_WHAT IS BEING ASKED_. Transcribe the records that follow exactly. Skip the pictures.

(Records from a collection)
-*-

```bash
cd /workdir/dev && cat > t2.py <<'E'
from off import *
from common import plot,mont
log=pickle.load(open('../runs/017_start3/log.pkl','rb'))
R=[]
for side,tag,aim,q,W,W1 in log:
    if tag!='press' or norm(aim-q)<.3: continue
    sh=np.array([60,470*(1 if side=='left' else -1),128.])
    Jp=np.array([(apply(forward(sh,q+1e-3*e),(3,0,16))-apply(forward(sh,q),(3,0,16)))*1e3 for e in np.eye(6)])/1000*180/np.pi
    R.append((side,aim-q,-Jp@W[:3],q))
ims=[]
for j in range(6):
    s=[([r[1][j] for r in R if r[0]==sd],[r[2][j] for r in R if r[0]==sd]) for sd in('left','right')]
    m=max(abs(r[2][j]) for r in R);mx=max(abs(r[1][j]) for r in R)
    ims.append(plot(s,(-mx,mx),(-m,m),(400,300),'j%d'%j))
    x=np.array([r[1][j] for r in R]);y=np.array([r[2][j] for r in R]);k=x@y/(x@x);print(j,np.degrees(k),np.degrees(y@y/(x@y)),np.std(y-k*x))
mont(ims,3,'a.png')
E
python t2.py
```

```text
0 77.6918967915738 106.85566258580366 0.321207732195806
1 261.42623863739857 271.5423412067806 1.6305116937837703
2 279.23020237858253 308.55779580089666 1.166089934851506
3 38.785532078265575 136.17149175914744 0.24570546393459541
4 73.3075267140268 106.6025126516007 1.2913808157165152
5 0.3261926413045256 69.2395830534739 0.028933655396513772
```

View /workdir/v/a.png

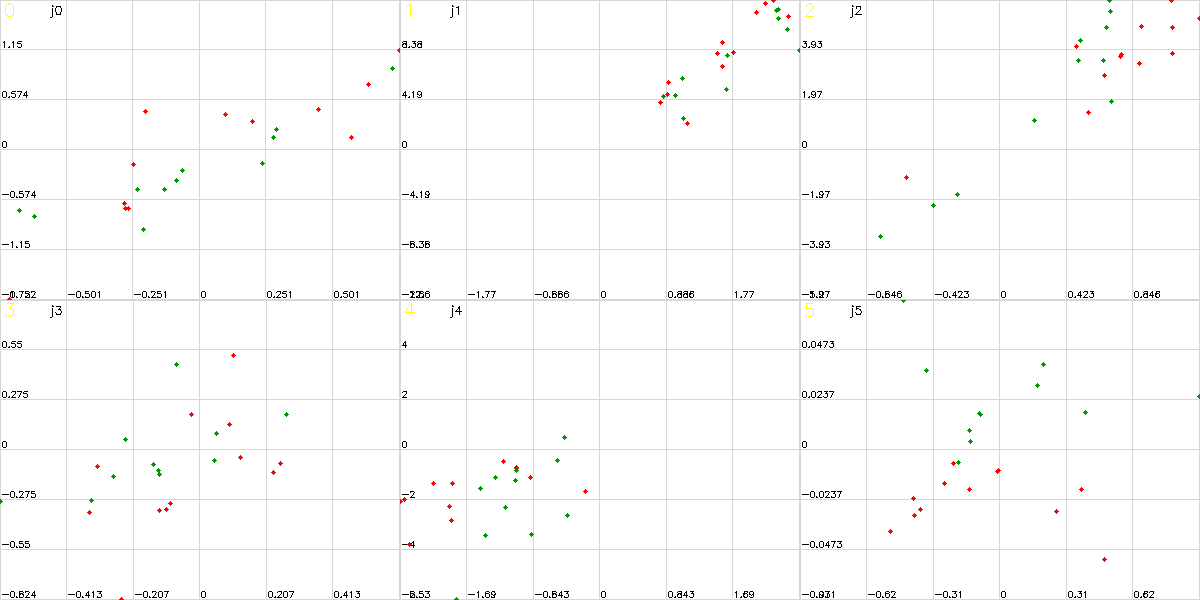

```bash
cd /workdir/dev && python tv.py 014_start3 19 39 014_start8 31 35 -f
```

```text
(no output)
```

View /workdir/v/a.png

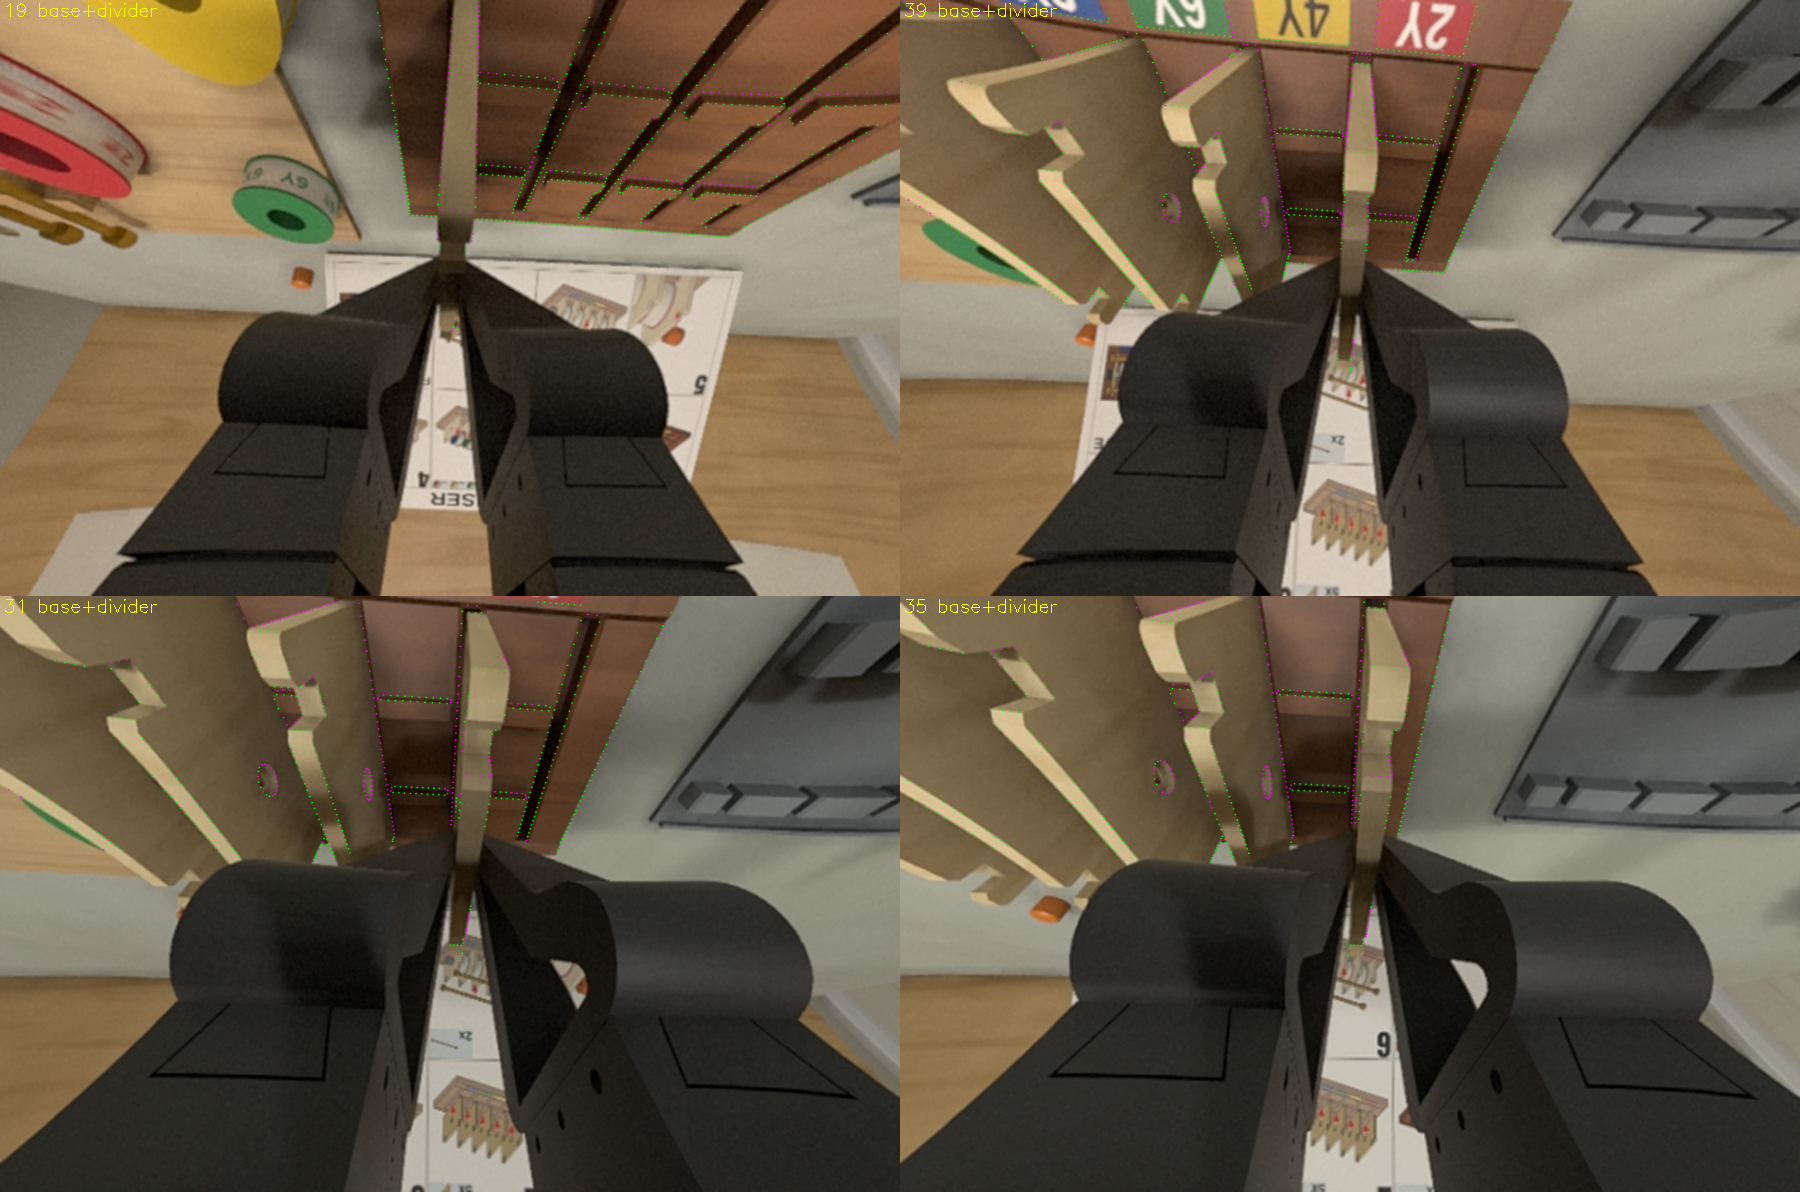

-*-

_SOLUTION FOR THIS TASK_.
```bash
cd /workdir/dev && cat > t2.py <<'E'
from off import *
from common import plot,mont
log=pickle.load(open('../runs/017_start3/log.pkl','rb'))
R=[]
for side,tag,aim,q,W,W1 in log:
    if tag!='press' or norm(aim-q)<.3: continue
    sh=np.array([60,470*(1 if side=='left' else -1),128.])
    Jp=np.array([(apply(forward(sh,q+1e-3*e),(3,0,16))-apply(forward(sh,q),(3,0,16)))*1e3 for e in np.eye(6)])/1000*180/np.pi
    R.append((side,aim-q,-Jp@W[:3],q))
ims=[]
for j in range(6):
    s=[([r[1][j] for r in R if r[0]==sd],[r[2][j] for r in R if r[0]==sd]) for sd in('left','right')]
    m=max(abs(r[2][j]) for r in R);mx=max(abs(r[1][j]) for r in R)
    ims.append(plot(s,(-mx,mx),(-m,m),(400,300),'j%d'%j))
    x=np.array([r[1][j] for r in R]);y=np.array([r[2][j] for r in R]);k=x@y/(x@x);print(j,np.degrees(k),np.degrees(y@y/(x@y)),np.std(y-k*x))
mont(ims,3,'a.png')
E
python t2.py
```

```text
0 77.6918967915738 106.85566258580366 0.321207732195806
1 261.42623863739857 271.5423412067806 1.6305116937837703
2 279.23020237858253 308.55779580089666 1.166089934851506
3 38.785532078265575 136.17149175914744 0.24570546393459541
4 73.3075267140268 106.6025126516007 1.2913808157165152
5 0.3261926413045256 69.2395830534739 0.028933655396513772
```

View /workdir/v/a.png


```bash
cd /workdir/dev && python tv.py 014_start3 19 39 014_start8 31 35 -f
```

```text
(no output)
```

View /workdir/v/a.png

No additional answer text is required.